“Poi vidi genti accese in foco d’ira / con pietre un giovinetto ancider, forte / gridando a sé pur: ‘Martira, martira!'”. Siamo nel Purgatorio e Dante è appena entrato nel terzo girone, cioè salito sulla terza rientranza che la gran montagna della penitenza fa per raccogliere le anime purganti un determinato peccato. Da quanto è successo nei gironi precedenti sappiamo che proprio all’ingresso di un nuovo “settore” purgatoriale il poeta pellegrino incontra qualcosa che gli ricorda la virtù esattamente opposta al vizio che lì si espia; l’umiltà — antitetica alla superbia dei penitenti del primo girone — è raffigurata in mirabili bassorilievi così perfetti che le statue sembrano muoversi e persino parlare; l’amore generoso — il contrario dell’invidia crudele — è stato esemplificato, nel secondo cerchio, da voci parlanti simili a un vento che passa e se ne va. Qui invece Dante ha “visioni estatiche” cioè pur continuando a camminare, sebbene un po’ frastornato, vede dentro di sé tre scene. La terza inizia con le parole che ho appena citato. È subito chiaro che la virtù (e reciproco vizio) di cui qui si parlerà è la mansuetudine opposta all’ira che “accende” come il fuoco le “genti” che appaiono in visione al poeta. Il fuoco dell’ira, dell’improvvisa arrabbiatura, produce un fumo acre, denso, quasi pungente in cui — Dante lo vedrà tra poco — soffrono i penitenti di questo girone.

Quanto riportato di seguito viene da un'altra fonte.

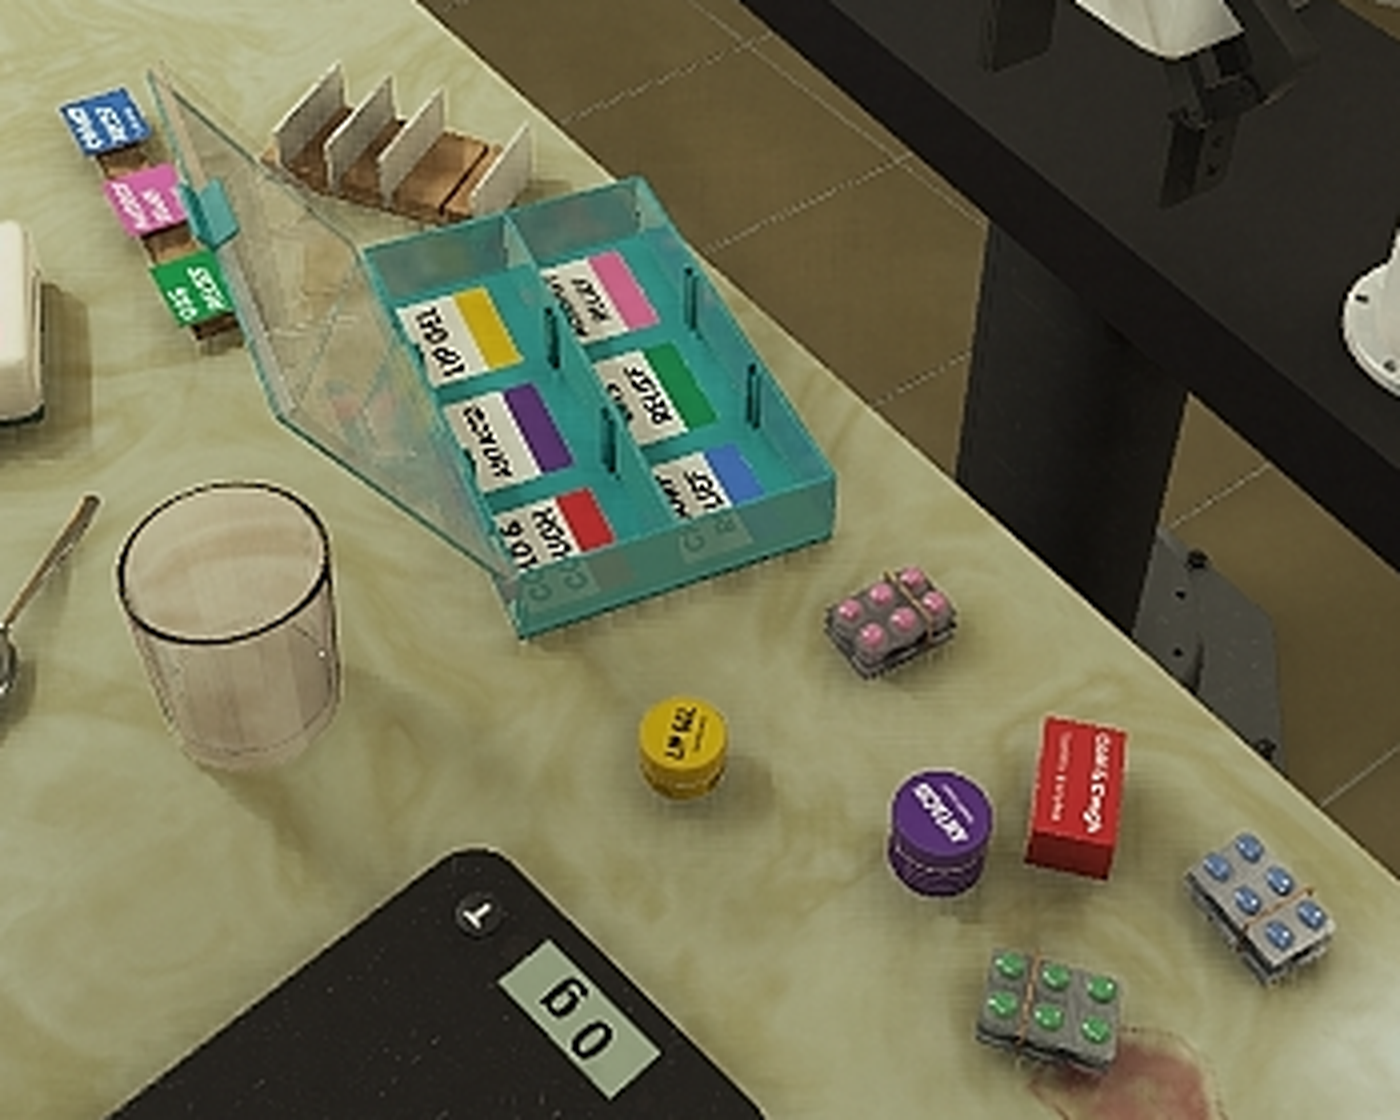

La folla furibonda sta uccidendo a sassate un giovinetto, incitandosi con urla selvagge. È evidente che si sta parlando di santo Stefano; Dante non ha bisogno di citarne il nome, basta il verbo usato della folla: equivale ad un “Uccidiamolo! A morte!”, ma Dante sceglie il verbo che qualifica Stefano, primo testimone (proto-martire) di Cristo fino all’effusione del sangue.
Spostandosi dalla folla urlante per posarsi sul protagonista della scena, lo sguardo di Dante lo coglie nel momento in cui, piegandosi a terra sfinito per i colpi, tiene tuttavia i giovani occhi rivolti al cielo. “E lui vedea chinarsi, per la morte / che l’aggravava già, inver la terra / ma degli occhi facea sempre al ciel porte”. Spettacolare quest’ultima espressione; Dante non dice semplicemente che Stefano guardava in cielo ma che spalancava i propri occhi perché il cielo vi si potesse rovesciare in tutta la sua bellezza. Gli Atti degli apostoli non riferiscono questo particolare del martirio di Stefano, ma narrano che, concluso il suo discorso davanti al sinedrio, Stefano aveva detto: “Ecco, contemplo i cieli aperti e il Figlio dell’uomo che sta alla destra di Dio”; esattamente a queste parole i sinedriti gridarono forte e, preso il giovane, “lo trascinarono fuori dalla città e si misero a lapidarlo”.
La terzina seguente spiega perché questo esempio introduce al girone degli iracondi: la virtù opposta all’ira non è calma distaccata, ma amore così attivo che giunge al perdono. Dunque Dante vede il giovane che cadendo a terra guarda in alto “orando a l’alto Sire, in tanta guerra, / che perdonasse a’ suoi persecutori”. C’è una “guerra” in corso, Stefano lo sa e Dante lo sottolinea, e ci sarà sempre nella storia dei cristiani; essa si può vincere solo imitando quello che ha fatto il Maestro, che sulla croce chiese all'”alto Sire” per coloro che l’uccidevano la misericordia del perdono. Questo incredibile atteggiamento costituisce il vero testimone (martire), che non ha la faccia triste di chi ci sta perdendo o quella arrabbiata di chi ce l’ha col mondo intero; Stefano, come Dante l’ha visto, muore provocando compassione: “con quello aspetto che pietà disserra”.